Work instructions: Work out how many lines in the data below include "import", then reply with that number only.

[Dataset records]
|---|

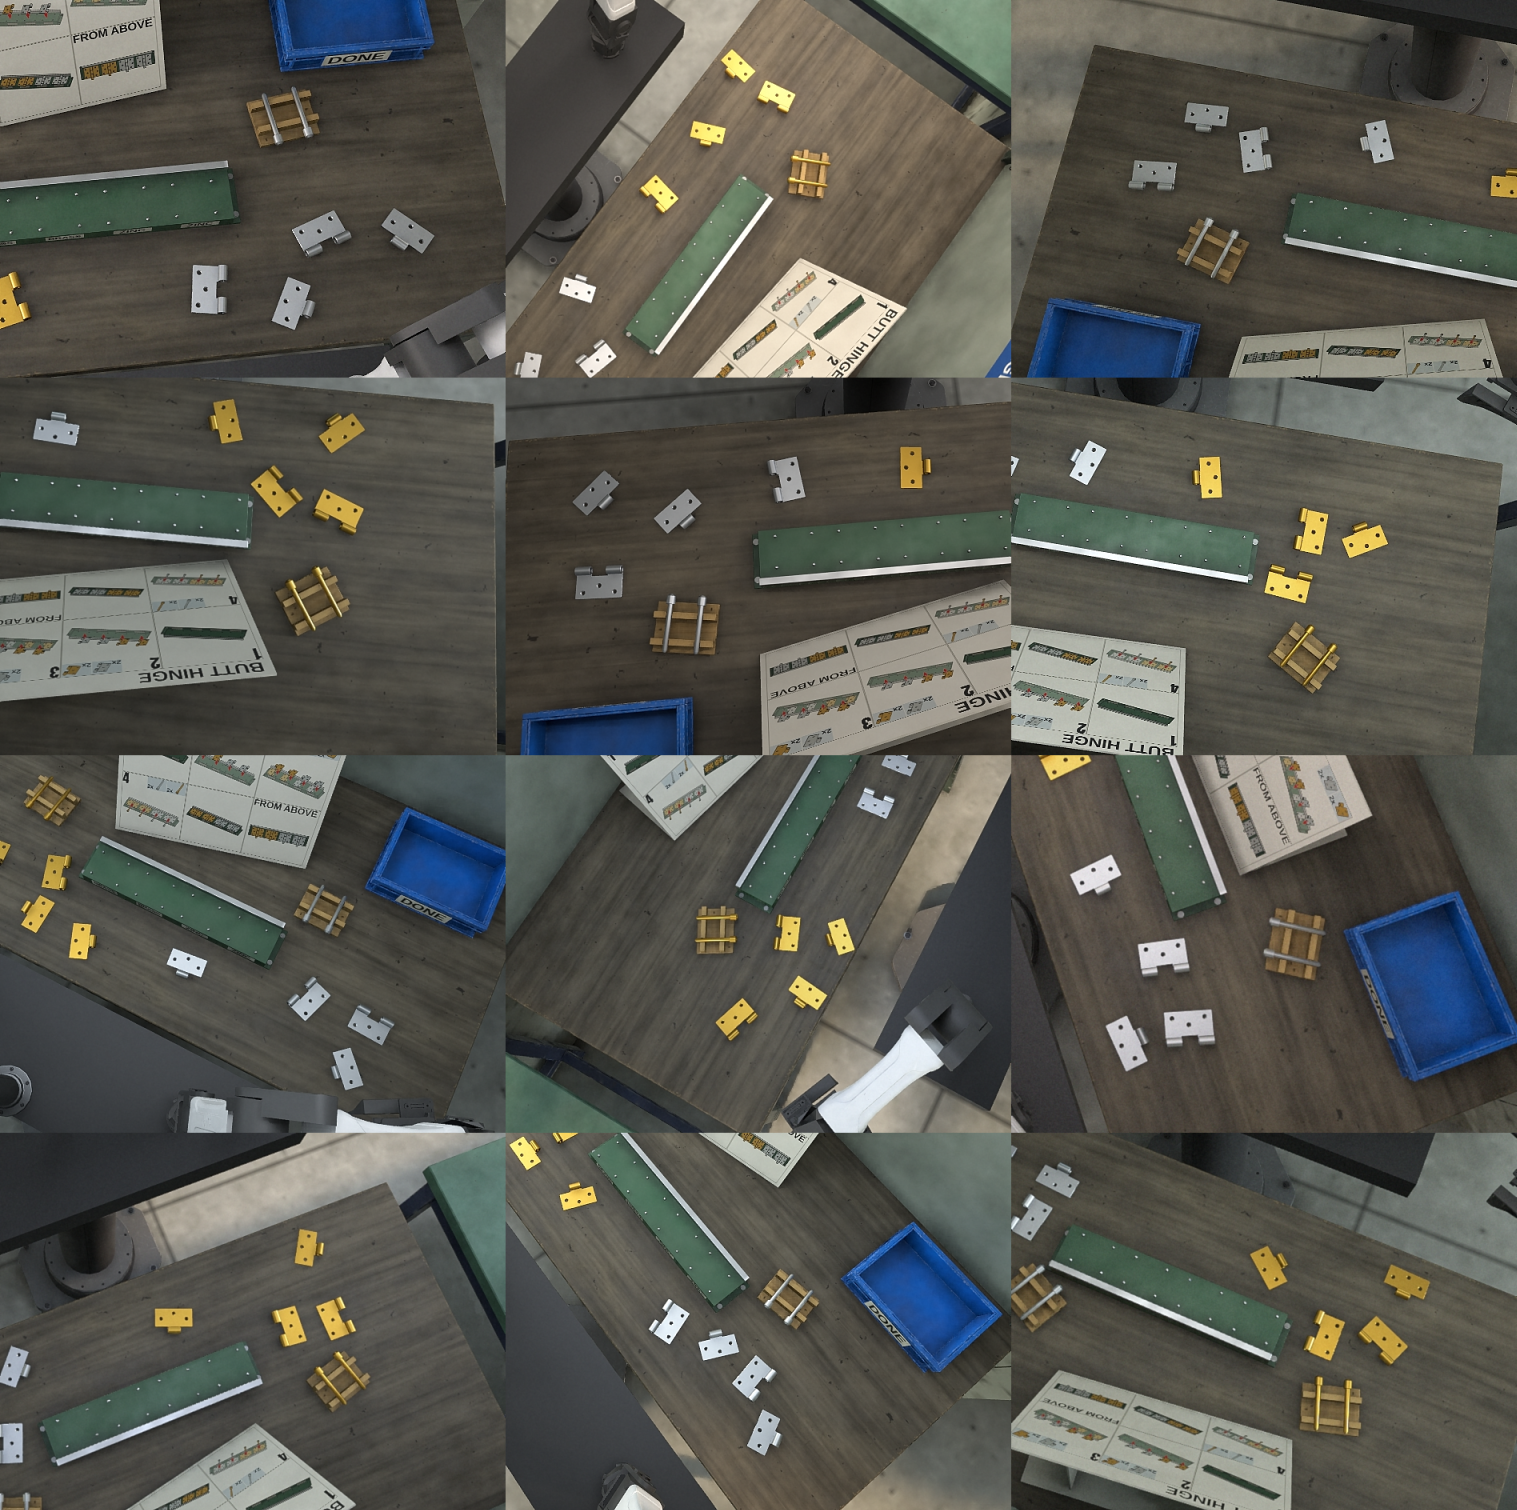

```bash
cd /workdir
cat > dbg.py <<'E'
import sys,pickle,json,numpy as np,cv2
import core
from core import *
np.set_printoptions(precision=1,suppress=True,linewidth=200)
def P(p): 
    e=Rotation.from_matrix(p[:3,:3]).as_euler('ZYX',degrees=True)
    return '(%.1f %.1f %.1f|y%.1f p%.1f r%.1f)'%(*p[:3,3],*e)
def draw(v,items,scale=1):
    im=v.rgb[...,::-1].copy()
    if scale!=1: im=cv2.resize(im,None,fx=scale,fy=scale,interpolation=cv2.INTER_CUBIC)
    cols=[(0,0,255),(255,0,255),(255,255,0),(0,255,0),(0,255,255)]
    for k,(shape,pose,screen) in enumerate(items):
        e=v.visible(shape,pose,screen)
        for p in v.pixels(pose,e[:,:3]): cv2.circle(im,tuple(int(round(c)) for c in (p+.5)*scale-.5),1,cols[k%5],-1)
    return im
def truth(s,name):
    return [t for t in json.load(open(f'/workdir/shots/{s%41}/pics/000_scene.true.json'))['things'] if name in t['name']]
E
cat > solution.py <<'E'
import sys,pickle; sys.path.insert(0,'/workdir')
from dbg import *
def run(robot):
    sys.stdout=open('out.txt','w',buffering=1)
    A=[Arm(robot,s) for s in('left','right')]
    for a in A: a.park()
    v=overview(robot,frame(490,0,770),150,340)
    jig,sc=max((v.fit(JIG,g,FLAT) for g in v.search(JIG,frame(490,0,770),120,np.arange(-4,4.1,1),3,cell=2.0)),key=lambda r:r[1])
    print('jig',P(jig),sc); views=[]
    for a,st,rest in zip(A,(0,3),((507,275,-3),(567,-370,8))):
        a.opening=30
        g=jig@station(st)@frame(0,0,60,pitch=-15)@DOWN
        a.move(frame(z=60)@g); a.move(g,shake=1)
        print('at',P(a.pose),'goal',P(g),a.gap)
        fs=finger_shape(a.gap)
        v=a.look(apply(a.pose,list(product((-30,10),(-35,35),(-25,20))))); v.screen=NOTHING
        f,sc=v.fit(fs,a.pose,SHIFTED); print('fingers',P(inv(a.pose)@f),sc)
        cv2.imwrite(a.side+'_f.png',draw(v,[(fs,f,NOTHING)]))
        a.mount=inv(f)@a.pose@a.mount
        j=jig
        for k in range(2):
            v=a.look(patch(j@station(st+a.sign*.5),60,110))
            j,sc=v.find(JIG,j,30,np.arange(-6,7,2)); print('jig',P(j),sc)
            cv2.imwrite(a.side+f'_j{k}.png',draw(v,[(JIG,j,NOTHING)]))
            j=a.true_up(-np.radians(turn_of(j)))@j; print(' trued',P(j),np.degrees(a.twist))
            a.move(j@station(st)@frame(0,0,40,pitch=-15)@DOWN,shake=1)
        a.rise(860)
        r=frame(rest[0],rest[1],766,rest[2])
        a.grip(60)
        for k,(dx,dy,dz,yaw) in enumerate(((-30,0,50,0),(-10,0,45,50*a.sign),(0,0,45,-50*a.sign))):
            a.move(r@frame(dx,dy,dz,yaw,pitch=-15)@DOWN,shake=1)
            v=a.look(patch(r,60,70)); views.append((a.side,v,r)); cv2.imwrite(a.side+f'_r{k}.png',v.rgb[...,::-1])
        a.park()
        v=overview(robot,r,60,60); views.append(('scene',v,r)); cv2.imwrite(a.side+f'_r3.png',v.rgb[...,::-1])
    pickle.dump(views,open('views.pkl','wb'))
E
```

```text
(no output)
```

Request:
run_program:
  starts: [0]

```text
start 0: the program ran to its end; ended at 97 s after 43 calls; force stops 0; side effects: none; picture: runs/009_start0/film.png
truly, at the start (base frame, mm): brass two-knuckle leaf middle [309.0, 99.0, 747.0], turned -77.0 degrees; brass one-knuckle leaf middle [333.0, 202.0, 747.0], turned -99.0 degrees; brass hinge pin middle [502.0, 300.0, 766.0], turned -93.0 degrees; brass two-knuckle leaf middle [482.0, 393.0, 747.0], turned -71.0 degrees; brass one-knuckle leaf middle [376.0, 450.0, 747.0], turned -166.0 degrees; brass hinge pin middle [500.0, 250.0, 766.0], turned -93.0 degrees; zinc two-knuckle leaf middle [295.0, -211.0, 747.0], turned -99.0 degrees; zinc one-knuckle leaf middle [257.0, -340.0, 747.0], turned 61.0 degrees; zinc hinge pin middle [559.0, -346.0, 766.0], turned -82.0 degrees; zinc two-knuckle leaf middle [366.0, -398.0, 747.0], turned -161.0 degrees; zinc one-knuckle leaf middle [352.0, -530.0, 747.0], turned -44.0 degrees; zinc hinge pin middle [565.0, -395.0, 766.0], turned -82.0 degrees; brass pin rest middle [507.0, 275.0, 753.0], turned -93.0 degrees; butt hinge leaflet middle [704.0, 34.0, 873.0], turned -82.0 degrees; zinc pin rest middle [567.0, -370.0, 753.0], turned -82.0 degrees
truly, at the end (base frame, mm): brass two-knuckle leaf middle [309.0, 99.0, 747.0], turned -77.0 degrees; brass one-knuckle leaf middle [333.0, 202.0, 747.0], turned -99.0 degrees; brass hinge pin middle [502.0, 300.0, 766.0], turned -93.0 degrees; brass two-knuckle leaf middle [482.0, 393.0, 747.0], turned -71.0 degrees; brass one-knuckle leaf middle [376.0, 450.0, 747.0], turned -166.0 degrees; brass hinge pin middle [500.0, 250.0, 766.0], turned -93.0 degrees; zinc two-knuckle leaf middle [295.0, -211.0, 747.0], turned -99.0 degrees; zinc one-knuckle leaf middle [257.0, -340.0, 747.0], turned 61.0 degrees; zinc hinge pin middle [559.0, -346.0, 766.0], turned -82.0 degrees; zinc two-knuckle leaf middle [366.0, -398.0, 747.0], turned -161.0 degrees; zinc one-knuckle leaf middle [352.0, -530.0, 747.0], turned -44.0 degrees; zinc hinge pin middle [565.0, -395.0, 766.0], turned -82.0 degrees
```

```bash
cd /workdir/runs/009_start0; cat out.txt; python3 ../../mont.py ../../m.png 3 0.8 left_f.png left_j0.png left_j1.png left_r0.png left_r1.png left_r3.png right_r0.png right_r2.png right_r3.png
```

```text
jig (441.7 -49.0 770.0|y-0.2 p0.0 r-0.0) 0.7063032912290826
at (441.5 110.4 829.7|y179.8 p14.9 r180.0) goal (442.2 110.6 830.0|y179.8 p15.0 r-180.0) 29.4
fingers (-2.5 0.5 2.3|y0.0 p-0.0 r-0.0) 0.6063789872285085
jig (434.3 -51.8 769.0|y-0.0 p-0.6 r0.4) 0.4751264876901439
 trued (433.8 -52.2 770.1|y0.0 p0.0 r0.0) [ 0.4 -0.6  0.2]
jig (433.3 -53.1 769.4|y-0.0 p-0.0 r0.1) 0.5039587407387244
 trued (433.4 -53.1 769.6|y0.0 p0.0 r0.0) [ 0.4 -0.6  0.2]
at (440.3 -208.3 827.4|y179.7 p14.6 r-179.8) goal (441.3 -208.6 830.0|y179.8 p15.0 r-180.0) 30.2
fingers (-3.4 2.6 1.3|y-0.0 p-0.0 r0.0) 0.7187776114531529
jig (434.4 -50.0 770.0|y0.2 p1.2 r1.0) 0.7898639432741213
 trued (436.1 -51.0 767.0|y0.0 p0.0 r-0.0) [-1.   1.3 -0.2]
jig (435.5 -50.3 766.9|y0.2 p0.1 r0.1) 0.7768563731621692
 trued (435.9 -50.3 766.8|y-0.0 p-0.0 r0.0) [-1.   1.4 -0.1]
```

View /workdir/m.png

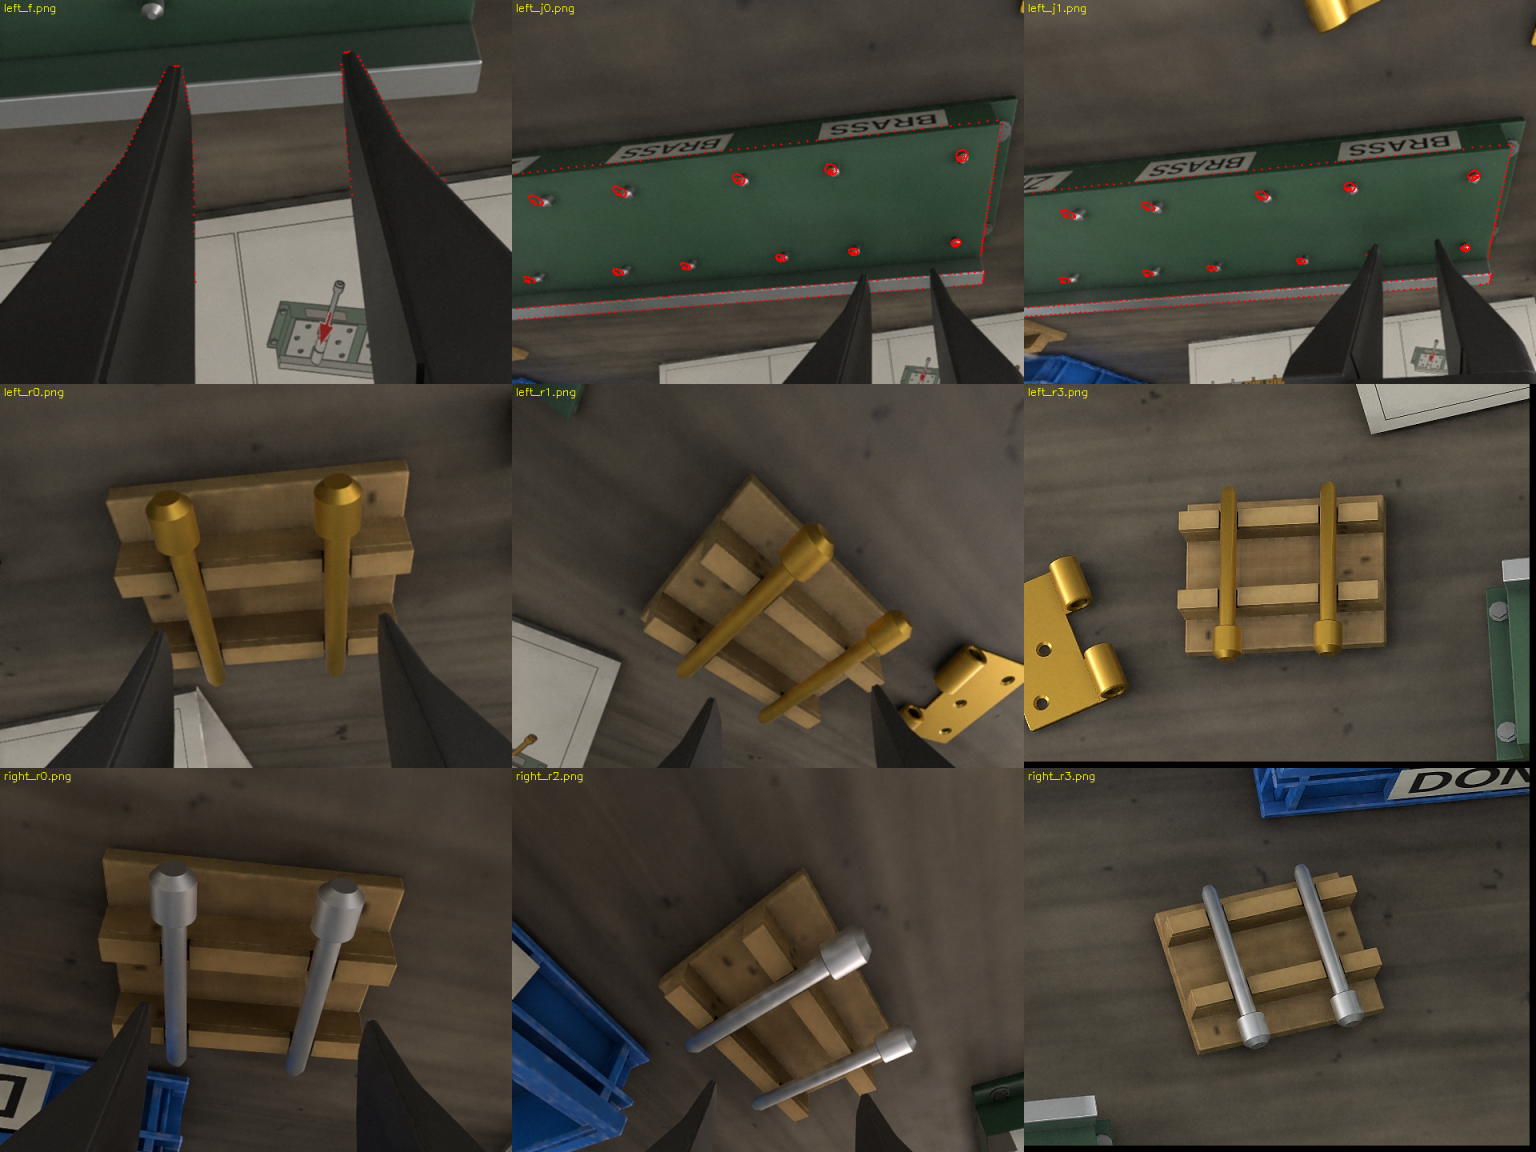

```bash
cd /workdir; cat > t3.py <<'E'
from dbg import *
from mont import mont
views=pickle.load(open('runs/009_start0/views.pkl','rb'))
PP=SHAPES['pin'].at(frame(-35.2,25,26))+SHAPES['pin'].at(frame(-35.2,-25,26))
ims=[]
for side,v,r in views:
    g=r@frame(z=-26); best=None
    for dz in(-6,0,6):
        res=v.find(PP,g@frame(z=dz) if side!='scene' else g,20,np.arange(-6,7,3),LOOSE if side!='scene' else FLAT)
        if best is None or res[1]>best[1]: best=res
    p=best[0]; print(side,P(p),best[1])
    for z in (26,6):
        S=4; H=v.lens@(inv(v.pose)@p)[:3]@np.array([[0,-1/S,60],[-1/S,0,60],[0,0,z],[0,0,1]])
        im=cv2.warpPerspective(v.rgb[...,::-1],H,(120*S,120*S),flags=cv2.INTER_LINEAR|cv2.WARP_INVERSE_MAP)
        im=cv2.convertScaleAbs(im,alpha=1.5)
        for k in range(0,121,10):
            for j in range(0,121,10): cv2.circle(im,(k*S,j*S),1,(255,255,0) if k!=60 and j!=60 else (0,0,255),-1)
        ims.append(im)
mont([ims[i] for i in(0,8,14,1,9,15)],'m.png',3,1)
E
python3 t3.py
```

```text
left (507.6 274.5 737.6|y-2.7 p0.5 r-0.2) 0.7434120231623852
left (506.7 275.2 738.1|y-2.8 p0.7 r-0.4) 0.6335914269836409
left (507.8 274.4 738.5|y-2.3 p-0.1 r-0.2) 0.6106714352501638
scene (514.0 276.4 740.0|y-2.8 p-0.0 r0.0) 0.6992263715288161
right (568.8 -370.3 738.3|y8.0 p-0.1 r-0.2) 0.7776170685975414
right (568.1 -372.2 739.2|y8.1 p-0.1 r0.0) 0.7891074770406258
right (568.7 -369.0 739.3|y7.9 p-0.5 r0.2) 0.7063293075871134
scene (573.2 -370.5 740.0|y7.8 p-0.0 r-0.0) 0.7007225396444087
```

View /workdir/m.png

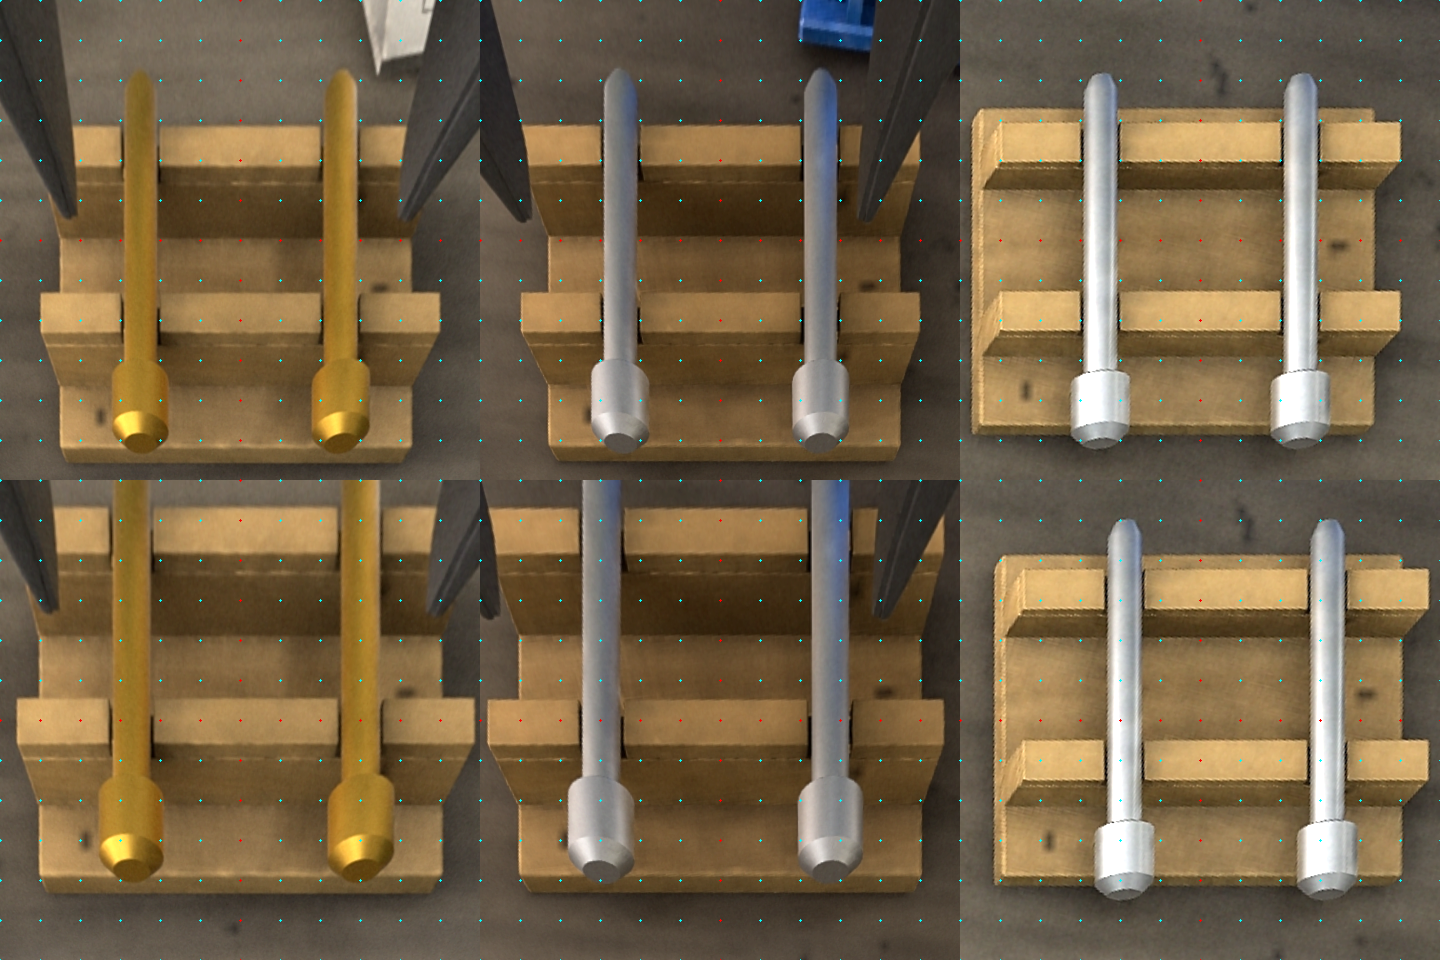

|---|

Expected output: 7